Where Things Really Go Down Hill
I thought it started when we see Monte’s (Fraser’s character) bare white ass popping through the dark like a G.I. Joe laser, but I was wrong. It really goes back to Pappy Joe. His lungs are a mess. Though he is happy Fraser has decided to can that shitty thesis and write a new one, he’s really starting to wrinkle. He wants to see his kid. He wants to read his obituary aloud and see what…
WHAT!?!
Yep! Plot exploded!
All of these horse-shit shenanigans, from taking in this homeless man, to getting him a damn glazed donut to allowing him to kill a house pet, were all for not because ol Monte decided to write a new damn thesis. Harvard people love thesissssssssssssssses.
However, that one guy comes around and the group is a whole!! All it took was a grilled cheese sandwich and presto—do whatever, flush whenever. The happy (yet sad) crew goes on a road trip to see Pesci’s grown-up son. So you can say none of them will be home, alone.
A Thought Before the End
Imagine if the Zuckerberg character in The Social Network would’ve tripped on some ice and lost the prototype of Facebook down a grated precipice, landing in the hands of a homeless man…and that homeless man was played by Kevin Hart. Imagine the havoc he would wreak on the Baking Soda brothers and Zuckerberg.
“You want this, do ya? Well, I want a donut…with perfect glaze……………………………………………………..(this is where Hart would do a 60-minute monologue, explaining all the things he wants.)”

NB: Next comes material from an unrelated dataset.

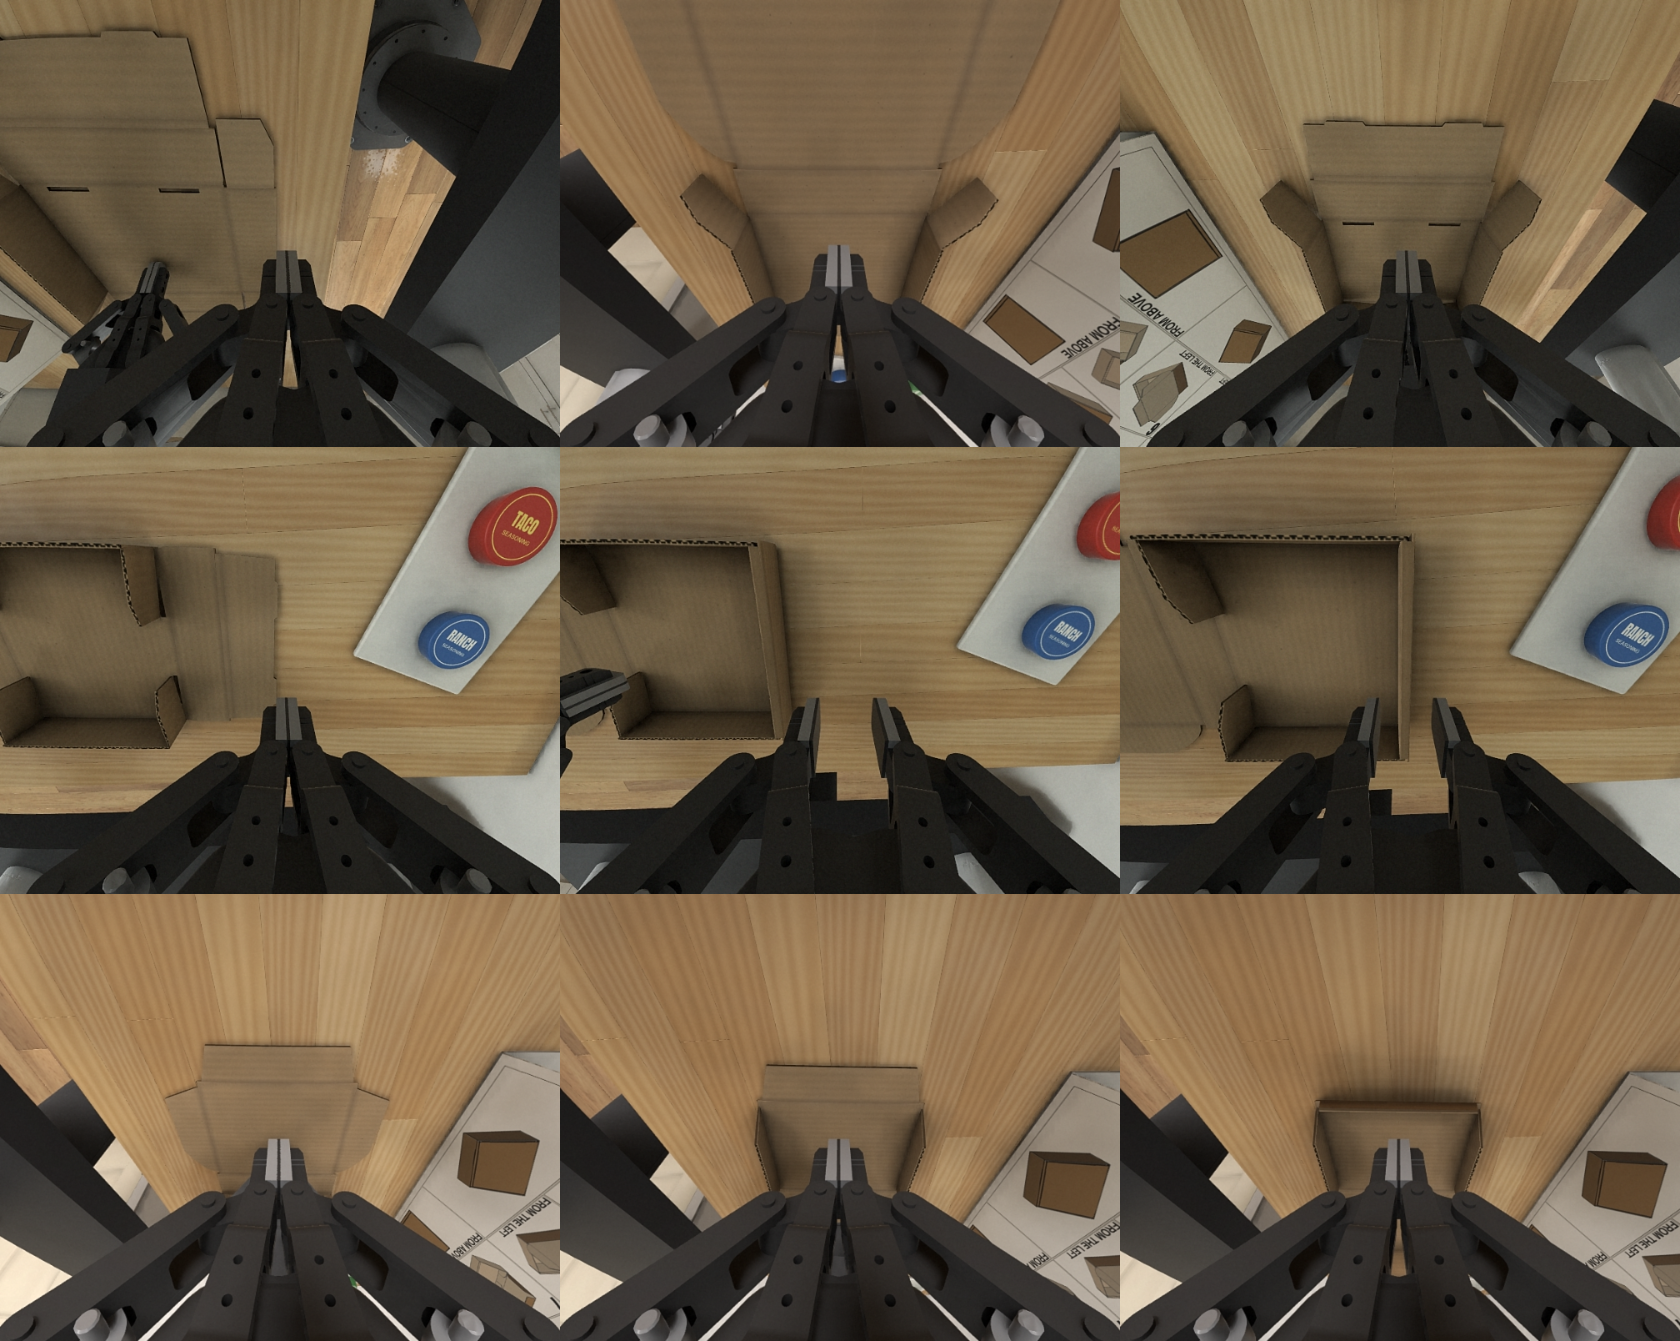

(Three-fourths of the movie later, he would eat his glazed donut.)
It would have been more interesting.
The end
As you would expect, Pesci’s son wants nothing to do with him. He’s in a suit, and Pesci is in like a puffy cloak that is made of 50 or so blankets and rubber bands. Pesci has a look at his son, and that’s that.
Life is difficult and Joe Pesci in With Honors is a dying example of that.
Oh yeah, Pesci dies. Sorry.
He collects a rock, though, which is cool because it’s kind of like the loose-change thing Danny DeVito—another short actor—did as Owen in Throw Momma from the Train.
After Pesci dies
Before Fraser goes on to star in the Mummy and the Mummy Returns, he graduates from Harvard. He doesn’t graduate “with honors” because he misses the thesis deadline. Again, this is maddening when you really think about what the hell just happened. But Pesci writes a nice obituary-inclusion for the roomies, which tells Fraser he has make-believe honors, and that the rest of the gang is a really good bunch of yutes.
They group hug…Moira Kelly grabs that one guy because he’s not sure he should be in the group hug, and tears and joy and…
What’s that?
Did I just say…yute?
What’s a yute?
Well that, my friends, is for another three-day weekend.